I'm not from a stats background but so far I'm cobbled together a theory that I could perform a linear regression over a rolling 10 day window where X = days elapsed from the most recent date in the window and y = the statistic. As each statistic is recorded for a given match then the window needs to exclude the statistic for the row that the output of the regression will be recorded in. The rolling regression must also be performed by player.

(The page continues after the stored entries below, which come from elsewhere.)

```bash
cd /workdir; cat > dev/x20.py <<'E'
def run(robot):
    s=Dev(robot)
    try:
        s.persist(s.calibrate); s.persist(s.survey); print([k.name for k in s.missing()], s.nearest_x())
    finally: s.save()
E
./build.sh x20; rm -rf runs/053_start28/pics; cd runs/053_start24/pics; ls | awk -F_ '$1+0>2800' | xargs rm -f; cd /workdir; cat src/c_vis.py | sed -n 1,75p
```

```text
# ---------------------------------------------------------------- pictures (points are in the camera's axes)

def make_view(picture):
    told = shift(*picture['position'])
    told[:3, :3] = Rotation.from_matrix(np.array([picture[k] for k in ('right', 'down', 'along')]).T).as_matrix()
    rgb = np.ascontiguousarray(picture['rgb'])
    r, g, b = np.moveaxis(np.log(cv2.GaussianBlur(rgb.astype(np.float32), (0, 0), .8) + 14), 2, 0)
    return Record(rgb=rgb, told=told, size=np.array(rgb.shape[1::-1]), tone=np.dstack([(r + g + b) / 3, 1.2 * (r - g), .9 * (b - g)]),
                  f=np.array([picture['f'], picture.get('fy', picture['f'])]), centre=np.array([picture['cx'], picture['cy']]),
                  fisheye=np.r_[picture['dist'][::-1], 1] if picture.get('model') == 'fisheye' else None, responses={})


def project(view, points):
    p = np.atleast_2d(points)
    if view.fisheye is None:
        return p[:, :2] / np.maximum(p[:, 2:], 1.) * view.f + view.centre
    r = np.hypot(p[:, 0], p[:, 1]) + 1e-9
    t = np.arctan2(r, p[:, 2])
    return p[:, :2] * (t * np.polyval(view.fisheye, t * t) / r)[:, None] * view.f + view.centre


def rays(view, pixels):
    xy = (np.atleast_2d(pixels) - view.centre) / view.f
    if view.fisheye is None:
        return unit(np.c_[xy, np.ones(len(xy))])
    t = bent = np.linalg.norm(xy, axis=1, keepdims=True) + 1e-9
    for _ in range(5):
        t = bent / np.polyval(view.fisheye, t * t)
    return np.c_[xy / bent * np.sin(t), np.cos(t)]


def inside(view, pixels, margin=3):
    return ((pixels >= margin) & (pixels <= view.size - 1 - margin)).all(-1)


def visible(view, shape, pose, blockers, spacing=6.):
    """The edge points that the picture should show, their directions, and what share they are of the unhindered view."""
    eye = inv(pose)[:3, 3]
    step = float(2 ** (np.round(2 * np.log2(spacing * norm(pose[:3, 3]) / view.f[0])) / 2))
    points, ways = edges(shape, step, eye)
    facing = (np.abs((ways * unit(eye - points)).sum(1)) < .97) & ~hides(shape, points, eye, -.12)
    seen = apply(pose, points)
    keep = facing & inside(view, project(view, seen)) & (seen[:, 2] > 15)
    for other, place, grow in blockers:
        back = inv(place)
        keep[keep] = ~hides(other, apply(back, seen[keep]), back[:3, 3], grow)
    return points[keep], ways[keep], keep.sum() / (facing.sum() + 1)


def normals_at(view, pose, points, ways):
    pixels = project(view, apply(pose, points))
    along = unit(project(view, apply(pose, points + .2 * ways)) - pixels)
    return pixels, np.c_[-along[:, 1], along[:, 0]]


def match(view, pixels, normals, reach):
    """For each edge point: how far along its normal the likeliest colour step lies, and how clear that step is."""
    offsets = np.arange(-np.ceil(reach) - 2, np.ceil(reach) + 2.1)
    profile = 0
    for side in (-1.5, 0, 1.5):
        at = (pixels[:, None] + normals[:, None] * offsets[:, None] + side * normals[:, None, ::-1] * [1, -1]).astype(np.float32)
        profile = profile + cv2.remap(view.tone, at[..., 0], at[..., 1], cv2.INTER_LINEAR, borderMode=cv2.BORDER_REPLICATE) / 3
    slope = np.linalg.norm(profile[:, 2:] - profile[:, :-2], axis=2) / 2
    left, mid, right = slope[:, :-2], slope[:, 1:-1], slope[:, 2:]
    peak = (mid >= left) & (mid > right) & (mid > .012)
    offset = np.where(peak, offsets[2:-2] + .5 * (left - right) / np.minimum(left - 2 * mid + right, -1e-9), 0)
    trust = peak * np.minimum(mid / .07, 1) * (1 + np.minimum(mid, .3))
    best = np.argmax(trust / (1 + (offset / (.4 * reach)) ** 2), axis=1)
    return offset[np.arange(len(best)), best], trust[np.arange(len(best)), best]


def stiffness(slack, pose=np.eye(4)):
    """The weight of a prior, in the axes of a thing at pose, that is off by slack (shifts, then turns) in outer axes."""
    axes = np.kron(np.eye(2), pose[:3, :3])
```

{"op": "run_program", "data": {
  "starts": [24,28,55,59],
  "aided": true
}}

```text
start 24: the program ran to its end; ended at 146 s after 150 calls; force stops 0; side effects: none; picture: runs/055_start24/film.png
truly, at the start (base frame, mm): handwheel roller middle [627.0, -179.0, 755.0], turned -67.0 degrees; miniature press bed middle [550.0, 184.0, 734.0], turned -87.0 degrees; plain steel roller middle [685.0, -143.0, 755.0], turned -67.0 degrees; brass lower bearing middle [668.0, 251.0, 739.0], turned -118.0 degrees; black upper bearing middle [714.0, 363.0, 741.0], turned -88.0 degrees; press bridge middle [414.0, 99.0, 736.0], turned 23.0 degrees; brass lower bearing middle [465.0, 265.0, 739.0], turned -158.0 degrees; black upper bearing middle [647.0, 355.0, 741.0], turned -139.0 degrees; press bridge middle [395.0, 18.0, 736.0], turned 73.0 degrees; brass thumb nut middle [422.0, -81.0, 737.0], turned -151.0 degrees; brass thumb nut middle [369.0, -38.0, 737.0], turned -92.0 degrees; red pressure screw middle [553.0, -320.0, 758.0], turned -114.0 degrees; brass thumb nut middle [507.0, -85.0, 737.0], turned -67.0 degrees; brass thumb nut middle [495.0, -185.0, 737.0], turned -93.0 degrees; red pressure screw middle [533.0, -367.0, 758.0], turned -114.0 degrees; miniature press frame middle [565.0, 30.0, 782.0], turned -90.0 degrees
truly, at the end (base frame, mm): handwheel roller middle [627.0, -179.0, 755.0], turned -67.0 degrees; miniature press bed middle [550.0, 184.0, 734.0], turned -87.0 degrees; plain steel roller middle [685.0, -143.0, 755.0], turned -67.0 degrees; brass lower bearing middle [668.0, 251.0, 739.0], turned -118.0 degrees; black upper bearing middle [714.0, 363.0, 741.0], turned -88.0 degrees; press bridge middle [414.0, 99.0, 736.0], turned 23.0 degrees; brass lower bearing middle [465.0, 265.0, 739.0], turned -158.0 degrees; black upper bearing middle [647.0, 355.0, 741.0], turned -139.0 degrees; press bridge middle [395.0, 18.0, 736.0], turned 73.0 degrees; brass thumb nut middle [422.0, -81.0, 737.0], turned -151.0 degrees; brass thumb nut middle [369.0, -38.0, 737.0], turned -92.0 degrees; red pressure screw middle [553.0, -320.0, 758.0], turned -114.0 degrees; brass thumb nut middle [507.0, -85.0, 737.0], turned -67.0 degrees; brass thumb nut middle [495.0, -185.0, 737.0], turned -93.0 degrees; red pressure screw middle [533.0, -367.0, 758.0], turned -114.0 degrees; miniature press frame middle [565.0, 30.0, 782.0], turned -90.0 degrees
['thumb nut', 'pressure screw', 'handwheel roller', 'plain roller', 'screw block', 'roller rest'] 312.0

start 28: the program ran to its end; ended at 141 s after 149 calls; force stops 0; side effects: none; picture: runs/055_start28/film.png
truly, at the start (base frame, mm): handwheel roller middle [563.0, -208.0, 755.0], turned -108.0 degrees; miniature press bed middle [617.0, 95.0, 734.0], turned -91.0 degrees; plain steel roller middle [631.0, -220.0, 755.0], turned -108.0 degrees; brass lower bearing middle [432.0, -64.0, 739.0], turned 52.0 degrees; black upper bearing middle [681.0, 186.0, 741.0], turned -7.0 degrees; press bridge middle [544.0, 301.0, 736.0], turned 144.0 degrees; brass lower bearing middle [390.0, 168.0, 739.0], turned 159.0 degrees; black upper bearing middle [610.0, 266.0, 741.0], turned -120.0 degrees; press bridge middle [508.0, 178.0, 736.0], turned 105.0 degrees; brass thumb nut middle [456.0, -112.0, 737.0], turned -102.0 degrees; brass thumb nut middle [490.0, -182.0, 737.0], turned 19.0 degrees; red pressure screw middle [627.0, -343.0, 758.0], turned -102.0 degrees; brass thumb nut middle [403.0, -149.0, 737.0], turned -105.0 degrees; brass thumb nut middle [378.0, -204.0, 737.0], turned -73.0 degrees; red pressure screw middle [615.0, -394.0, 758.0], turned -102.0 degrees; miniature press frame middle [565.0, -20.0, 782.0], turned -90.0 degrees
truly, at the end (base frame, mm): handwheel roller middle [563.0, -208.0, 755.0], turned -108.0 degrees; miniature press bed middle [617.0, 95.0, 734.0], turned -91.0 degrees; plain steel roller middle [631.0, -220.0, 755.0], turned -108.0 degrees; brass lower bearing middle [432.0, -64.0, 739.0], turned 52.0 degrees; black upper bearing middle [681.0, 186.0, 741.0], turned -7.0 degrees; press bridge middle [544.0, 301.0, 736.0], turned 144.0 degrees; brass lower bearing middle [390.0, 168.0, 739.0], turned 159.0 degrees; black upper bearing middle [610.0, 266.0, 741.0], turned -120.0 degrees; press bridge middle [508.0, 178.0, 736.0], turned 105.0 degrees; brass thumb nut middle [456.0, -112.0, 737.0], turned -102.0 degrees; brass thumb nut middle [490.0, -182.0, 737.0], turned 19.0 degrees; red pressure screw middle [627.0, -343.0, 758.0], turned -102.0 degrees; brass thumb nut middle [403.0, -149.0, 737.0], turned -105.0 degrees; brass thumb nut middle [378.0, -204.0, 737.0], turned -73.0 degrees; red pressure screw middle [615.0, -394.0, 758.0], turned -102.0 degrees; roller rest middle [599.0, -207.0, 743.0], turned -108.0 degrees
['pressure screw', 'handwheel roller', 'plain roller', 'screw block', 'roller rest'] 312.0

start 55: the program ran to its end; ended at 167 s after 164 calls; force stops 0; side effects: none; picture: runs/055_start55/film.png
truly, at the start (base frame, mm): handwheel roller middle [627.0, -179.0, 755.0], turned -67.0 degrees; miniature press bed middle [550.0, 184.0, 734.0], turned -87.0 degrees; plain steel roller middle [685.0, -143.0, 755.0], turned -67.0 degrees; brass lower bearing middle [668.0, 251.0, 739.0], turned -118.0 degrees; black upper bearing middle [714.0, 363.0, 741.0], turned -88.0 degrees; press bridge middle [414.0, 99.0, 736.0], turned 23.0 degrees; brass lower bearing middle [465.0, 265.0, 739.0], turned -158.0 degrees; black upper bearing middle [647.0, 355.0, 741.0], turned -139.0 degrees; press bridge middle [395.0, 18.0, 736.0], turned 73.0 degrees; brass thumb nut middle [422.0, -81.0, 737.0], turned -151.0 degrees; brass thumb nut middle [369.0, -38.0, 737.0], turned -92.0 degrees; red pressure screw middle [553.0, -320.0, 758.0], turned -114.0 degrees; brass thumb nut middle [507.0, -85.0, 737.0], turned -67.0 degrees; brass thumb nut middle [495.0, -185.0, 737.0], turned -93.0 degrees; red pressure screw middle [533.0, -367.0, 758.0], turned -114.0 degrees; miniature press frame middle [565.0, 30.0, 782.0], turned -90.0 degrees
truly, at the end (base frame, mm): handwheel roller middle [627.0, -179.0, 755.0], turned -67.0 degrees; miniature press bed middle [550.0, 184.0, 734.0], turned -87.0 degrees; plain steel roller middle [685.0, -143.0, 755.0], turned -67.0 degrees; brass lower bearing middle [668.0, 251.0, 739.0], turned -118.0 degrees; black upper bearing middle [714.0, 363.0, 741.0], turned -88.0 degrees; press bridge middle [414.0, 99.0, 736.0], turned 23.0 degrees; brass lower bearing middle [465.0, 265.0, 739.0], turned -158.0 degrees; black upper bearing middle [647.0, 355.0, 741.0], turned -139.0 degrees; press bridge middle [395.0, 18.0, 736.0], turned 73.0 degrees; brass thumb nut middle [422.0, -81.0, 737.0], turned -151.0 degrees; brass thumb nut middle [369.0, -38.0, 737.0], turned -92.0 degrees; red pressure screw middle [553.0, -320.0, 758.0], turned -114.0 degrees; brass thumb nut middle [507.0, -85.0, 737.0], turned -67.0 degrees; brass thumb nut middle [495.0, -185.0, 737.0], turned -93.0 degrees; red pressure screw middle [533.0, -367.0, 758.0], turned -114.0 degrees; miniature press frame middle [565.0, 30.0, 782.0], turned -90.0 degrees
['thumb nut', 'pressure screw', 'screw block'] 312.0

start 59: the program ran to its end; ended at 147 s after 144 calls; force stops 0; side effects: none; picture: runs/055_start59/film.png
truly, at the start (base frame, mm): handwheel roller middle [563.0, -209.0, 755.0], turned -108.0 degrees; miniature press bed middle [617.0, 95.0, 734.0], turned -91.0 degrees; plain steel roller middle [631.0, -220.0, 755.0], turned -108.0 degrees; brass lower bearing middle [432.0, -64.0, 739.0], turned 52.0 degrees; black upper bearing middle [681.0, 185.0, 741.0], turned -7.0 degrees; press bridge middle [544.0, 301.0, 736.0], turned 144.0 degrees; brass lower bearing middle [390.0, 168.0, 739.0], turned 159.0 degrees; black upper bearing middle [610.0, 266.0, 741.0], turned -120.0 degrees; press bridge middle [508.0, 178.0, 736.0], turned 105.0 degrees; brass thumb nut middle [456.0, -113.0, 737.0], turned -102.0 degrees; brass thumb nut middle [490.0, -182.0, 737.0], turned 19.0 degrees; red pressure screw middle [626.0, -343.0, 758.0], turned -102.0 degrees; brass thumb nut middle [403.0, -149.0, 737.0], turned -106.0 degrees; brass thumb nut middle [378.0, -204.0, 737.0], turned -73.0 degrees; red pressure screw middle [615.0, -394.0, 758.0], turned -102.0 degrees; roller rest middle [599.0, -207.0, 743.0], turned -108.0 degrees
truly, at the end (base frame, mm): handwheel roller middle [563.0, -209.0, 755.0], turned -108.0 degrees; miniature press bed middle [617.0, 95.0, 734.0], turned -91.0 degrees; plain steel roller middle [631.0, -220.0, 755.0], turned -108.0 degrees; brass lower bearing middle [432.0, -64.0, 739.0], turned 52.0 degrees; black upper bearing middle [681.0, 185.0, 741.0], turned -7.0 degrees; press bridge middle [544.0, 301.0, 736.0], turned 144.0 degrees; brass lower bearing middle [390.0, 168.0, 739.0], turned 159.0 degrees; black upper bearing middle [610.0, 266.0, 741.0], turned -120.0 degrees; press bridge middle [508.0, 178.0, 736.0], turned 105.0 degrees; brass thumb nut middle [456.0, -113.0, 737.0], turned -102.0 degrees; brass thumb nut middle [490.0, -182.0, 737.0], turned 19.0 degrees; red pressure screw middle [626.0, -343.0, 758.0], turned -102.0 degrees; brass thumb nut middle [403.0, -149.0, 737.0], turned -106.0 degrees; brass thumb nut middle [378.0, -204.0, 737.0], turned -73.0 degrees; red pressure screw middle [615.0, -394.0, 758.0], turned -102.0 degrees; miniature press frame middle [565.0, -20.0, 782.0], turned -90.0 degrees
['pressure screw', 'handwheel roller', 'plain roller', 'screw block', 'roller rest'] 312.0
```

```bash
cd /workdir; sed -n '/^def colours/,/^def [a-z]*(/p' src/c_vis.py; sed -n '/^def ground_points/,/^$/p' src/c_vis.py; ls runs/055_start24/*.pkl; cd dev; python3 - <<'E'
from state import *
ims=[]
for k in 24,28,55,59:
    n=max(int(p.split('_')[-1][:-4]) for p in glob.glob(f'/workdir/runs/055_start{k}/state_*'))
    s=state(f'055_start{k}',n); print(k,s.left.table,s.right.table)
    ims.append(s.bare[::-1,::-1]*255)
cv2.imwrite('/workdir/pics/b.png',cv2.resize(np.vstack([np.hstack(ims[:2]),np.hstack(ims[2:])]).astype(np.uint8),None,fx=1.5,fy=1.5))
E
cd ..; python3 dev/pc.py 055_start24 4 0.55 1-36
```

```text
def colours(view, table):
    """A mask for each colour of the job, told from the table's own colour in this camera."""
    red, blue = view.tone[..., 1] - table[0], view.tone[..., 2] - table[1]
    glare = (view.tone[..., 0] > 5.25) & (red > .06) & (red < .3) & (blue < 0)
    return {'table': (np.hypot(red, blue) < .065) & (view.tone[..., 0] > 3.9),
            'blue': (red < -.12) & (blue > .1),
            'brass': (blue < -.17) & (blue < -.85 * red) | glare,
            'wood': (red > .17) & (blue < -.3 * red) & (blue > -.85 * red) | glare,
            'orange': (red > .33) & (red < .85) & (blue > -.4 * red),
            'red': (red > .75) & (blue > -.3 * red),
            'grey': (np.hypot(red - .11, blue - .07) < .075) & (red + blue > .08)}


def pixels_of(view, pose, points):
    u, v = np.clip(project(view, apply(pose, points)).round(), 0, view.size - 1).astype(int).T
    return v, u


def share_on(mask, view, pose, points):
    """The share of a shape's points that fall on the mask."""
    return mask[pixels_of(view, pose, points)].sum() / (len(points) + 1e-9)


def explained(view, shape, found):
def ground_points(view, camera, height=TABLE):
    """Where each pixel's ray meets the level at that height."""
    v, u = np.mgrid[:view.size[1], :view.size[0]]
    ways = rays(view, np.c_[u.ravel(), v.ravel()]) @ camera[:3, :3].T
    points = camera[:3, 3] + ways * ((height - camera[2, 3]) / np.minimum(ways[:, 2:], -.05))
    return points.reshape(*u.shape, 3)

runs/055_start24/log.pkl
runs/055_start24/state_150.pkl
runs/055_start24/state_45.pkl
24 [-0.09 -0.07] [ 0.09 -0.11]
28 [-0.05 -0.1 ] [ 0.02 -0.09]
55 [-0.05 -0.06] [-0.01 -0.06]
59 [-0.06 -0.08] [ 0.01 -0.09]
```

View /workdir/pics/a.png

Here's a sample dataset - I'm looking to calculate the momentum column:

+----+--------+------------+------+----------+
| id | player | match_date | stat | momentum |
+----+--------+------------+------+----------+
|  1 |      1 | 2022-01-01 | 1500 | NaN      |
|  2 |      1 | 2022-01-03 | 1600 | NaN      |
|  3 |      1 | 2022-01-10 | 1500 | -50      |
|  4 |      1 | 2022-01-11 | 1800 | 3.73     |
|  5 |      1 | 2022-01-18 | 2100 | -300     |
|  6 |      2 | 2022-01-01 | 2100 | NaN      |
|  7 |      2 | 2022-01-03 | 1800 | NaN      |
|  8 |      2 | 2022-01-10 | 1600 | 150      |
|  9 |      2 | 2022-01-11 | 1500 | 48.51    |
| 10 |      2 | 2022-01-18 | 1500 | 100      |
+----+--------+------------+------+----------+

To illustrate how the momentum column is calculated I've added in the manual calculation of the days elapsed in the tables below:

+----+--------+------------+------+------------------+------------------+------------------+------------------+------------------+----------+
| id | player | match_date | stat | id1_days_elapsed | id2_days_elapsed | id3_days_elapsed | id4_days_elapsed | id5_days_elapsed | momentum |
+----+--------+------------+------+------------------+------------------+------------------+------------------+------------------+----------+
|  1 |      1 | 2022-01-01 | 1500 | NA               |                2 |                9 |               10 |                  | NaN      |
|  2 |      1 | 2022-01-03 | 1600 |                  |                  |                7 |                8 |                  | NaN      |
|  3 |      1 | 2022-01-10 | 1500 |                  |                  |                  |                1 |                8 | -50      |
|  4 |      1 | 2022-01-11 | 1800 |                  |                  |                  |                  |                7 | 3.73     |
|  5 |      1 | 2022-01-18 | 2100 |                  |                  |                  |                  |                  | -300     |
+----+--------+------------+------+------------------+------------------+------------------+------------------+------------------+----------+

+----+--------+------------+------+------------------+------------------+------------------+------------------+-------------------+----------+
| id | player | match_date | stat | id6_days_elapsed | id7_days_elapsed | id8_days_elapsed | id9_days_elapsed | id10_days_elapsed | momentum |
+----+--------+------------+------+------------------+------------------+------------------+------------------+-------------------+----------+
|  6 |      2 | 2022-01-01 | 2100 | NA               |                2 |                9 |               10 |                   | NaN      |
|  7 |      2 | 2022-01-03 | 1800 |                  |                  |                7 |                8 |                   | NaN      |
|  8 |      2 | 2022-01-10 | 1600 |                  |                  |                  |                1 |                 8 | 150      |
|  9 |      2 | 2022-01-11 | 1500 |                  |                  |                  |                  |                 7 | 48.51    |
| 10 |      2 | 2022-01-18 | 1500 |                  |                  |                  |                  |                   | 100      |
+----+--------+------------+------+------------------+------------------+------------------+------------------+-------------------+----------+

Most answers I've read here point to statsmodels.regression.rolling.RollingOLS but reading through the documentation this can't cope with a ragged time series which I have. I've read one answer that uses resampling when calculating a rolling mean but I'm not sure of what implications there would be for a regression.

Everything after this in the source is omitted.